TRIPOLI (Reuters) - New evidence implicates Libyan militias in an apparent execution of dozens of detainees in rebel custody following the capture and death of Muammar Gaddafi last year, Human Rights Watch said.
In a report released on Wednesday detailing Gaddafi’s final hours on October 20, 2011, the rights group said it had gathered evidence that Misrata-based militias captured and disarmed members of the dictator’s convoy and subjected them to brutal beatings.
HRW said militias killed dozens of them in a nearby hotel in what it said constituted the largest documented execution of detainees by anti-Gaddafi forces during last year’s conflict.
Gaddafi and his son Mo‘tassim were captured in his hometown Sirte two months after rebels seized Tripoli. They died while in the custody of fighters loyal to the country’s new leadership, and their bodies were put on display in Misrata.
“The evidence suggests that opposition militias summarily executed at least 66 captured members of Gaddafi’s convoy in Sirte,” Peter Bouckaert, emergencies director at HRW, said in a statement.
“It also looks as if they took Mo‘tassim Gaddafi, who had been wounded, to Misrata and killed him there. Our findings call into question the assertion by Libyan authorities that Muammar Gaddafi was killed in crossfire, and not after his capture.”

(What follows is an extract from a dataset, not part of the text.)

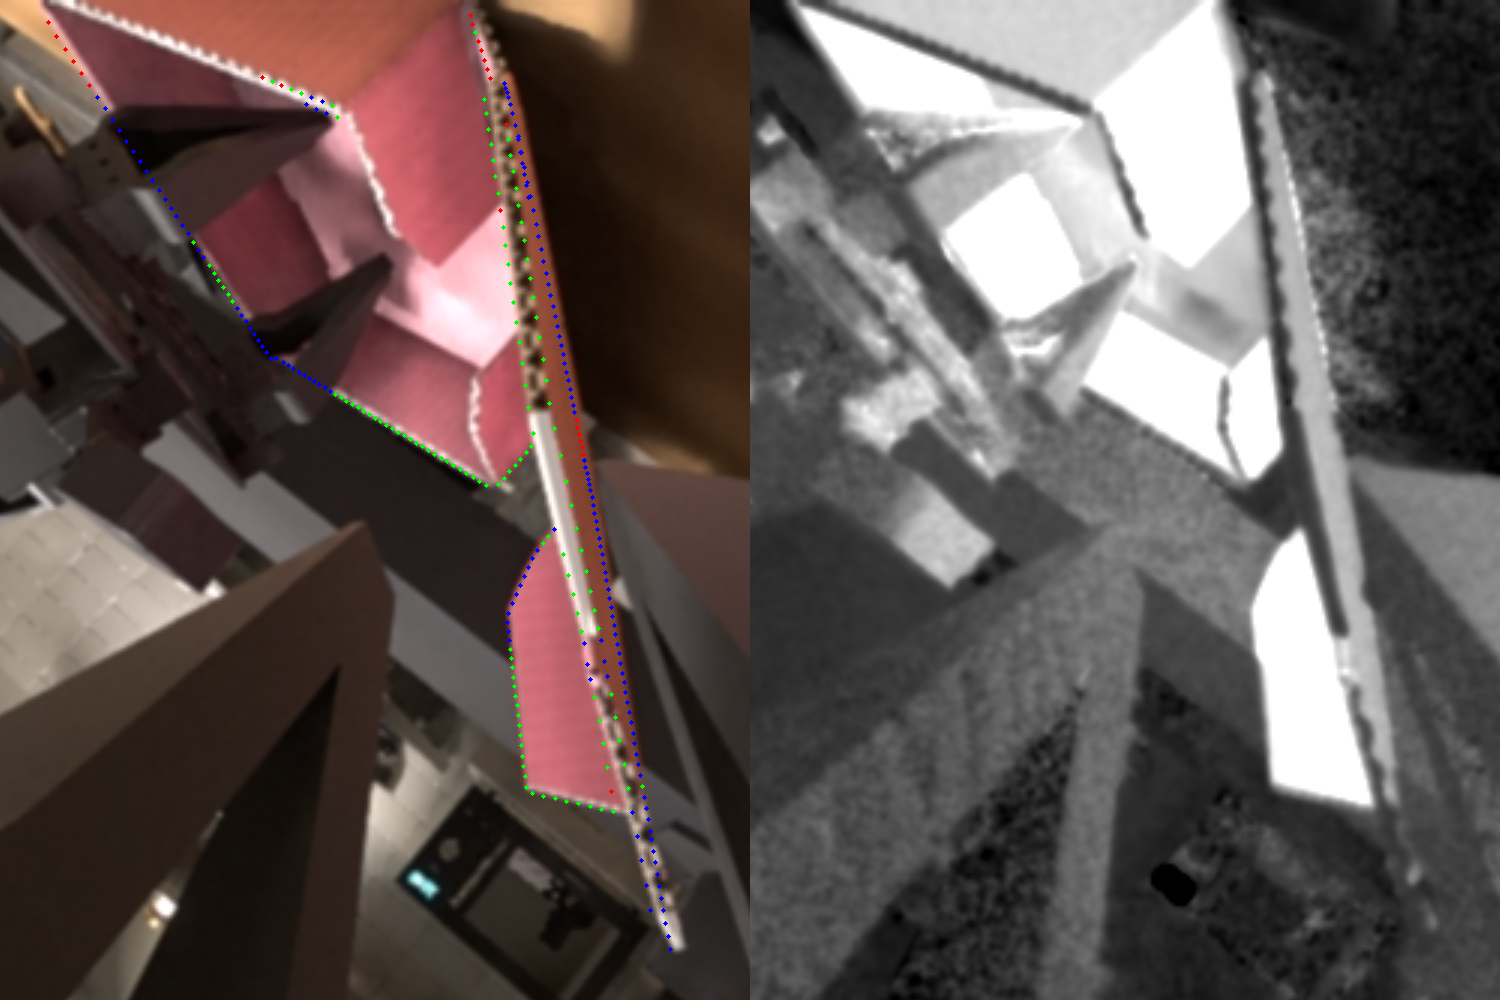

Libyan officials were not immediately reachable for comment.
Under pressure from Western allies, Libya’s former rebel leaders promised to investigate how Gaddafi and his son were killed. But rights groups such as HRW say little has come since.
HRW said the report, “Death of a Dictator: Bloody Vengeance in Sirte”, had gathered evidence such as mobile phone footage filmed by rebels, interviews with rebel officers and surviving members of the Gaddafi convoy.

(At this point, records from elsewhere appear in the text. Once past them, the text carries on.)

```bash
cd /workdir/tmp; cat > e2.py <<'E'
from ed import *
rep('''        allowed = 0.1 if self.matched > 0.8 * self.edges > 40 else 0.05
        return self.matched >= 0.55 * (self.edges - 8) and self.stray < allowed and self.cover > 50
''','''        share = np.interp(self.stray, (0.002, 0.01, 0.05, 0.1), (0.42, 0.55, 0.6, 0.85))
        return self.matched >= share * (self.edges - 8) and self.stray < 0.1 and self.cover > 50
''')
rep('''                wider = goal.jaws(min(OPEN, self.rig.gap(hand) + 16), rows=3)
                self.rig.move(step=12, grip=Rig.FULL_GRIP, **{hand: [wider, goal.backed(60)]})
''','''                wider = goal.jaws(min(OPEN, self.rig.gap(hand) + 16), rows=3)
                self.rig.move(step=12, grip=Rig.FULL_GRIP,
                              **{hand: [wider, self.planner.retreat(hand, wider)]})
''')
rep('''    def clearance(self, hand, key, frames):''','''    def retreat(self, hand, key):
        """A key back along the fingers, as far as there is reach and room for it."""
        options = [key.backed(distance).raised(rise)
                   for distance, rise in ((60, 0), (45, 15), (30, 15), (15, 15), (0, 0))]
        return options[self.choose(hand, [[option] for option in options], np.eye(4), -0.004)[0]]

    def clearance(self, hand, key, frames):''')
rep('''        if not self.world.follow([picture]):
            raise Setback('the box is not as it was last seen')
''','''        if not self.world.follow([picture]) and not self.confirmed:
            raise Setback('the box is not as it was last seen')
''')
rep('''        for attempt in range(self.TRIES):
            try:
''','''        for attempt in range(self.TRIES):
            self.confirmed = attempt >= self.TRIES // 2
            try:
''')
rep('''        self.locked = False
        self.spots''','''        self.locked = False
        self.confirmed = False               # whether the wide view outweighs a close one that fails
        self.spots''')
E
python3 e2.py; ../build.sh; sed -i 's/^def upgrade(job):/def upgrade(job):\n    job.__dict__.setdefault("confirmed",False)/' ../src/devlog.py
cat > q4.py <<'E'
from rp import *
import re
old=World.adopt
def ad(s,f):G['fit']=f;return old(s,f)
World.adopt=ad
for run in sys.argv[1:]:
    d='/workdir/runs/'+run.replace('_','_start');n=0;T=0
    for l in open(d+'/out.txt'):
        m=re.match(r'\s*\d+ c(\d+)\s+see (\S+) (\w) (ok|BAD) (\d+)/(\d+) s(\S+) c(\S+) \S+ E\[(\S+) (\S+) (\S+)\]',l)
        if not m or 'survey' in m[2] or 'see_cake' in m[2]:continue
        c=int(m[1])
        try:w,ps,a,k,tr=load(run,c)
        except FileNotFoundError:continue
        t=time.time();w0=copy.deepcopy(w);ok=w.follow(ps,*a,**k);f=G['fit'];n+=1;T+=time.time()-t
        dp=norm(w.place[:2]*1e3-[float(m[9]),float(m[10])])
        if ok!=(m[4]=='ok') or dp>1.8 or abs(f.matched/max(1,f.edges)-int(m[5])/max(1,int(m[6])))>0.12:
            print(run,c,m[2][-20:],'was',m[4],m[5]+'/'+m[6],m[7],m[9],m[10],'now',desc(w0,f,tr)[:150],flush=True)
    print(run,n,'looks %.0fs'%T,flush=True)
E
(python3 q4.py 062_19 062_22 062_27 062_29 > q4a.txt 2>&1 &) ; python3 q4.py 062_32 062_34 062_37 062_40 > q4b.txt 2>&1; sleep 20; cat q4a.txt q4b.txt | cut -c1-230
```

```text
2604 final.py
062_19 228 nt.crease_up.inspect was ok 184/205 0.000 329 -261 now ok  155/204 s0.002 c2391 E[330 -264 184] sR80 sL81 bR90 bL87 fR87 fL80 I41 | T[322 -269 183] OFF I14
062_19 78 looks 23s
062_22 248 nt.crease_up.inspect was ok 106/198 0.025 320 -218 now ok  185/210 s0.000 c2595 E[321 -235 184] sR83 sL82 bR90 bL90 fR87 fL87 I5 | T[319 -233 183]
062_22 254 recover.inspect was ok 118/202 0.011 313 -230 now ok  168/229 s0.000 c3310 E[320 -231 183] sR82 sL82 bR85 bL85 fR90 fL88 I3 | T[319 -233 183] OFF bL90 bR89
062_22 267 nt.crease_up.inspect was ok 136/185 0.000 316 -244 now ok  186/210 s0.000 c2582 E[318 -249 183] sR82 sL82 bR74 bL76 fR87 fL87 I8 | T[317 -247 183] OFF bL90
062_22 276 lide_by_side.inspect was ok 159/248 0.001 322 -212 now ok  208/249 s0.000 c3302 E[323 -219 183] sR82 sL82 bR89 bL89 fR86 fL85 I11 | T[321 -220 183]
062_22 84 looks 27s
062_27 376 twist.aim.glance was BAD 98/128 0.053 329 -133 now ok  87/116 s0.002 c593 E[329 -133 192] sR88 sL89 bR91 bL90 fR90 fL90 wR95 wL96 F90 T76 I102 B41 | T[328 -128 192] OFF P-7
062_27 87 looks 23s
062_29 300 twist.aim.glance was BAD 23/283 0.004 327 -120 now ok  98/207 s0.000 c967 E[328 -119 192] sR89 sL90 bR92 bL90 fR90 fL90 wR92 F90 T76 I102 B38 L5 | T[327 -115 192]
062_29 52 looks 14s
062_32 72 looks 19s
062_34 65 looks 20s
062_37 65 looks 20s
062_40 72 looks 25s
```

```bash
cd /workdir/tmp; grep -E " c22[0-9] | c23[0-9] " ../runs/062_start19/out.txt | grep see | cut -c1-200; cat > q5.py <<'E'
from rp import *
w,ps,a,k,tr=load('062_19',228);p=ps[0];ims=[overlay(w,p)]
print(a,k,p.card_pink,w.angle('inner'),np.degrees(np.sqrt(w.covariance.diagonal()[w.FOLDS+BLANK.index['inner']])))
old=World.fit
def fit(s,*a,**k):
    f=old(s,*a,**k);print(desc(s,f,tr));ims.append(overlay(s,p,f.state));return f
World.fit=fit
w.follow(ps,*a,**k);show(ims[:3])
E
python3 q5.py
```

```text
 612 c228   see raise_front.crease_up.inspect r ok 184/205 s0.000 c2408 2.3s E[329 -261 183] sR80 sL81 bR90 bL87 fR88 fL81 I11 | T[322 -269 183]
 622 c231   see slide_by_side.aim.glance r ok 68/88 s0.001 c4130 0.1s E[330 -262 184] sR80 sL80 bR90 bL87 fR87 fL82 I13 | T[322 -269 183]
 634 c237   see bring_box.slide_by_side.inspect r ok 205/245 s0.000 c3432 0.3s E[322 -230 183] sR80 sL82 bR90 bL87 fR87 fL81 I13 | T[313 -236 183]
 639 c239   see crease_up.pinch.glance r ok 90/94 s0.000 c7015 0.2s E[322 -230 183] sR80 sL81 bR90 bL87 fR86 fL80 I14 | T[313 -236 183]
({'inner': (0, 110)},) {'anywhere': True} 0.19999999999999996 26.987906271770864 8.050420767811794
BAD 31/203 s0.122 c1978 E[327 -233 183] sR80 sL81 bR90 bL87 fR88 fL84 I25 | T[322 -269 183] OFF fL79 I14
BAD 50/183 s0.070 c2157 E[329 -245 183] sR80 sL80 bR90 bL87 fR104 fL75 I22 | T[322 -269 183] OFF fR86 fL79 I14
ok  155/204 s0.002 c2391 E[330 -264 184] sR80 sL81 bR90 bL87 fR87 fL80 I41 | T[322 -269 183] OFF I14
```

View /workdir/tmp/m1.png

It said one clip filmed by rebel militias showed a large group of captured convoy members in detention being cursed at and abused. It used hospital morgue photos to establish that at least 17 of the detainees visible in the phone video were later killed at the nearby Mahari Hotel in Sirte.
It said a HRW team had visited the site where Gaddafi’s convoy of men engaged in a final battle with rebel forces on October 20 and found more than 100 bodies, most killed in combat.
Two days later, the team found the decomposing remains of at least 53 people at the hotel, some with their hands still bound behind their backs. Relatives of some additional dead had recovered their bodies prior to that.
“In case after case we investigated, the individuals had been videotaped alive by the opposition fighters who held them, and then found dead hours later,” Bouckaert said.
“Our strongest evidence for these executions comes from the footage filmed by the opposition forces, and the physical evidence at the Mahari Hotel, where the 66 bodies were found.”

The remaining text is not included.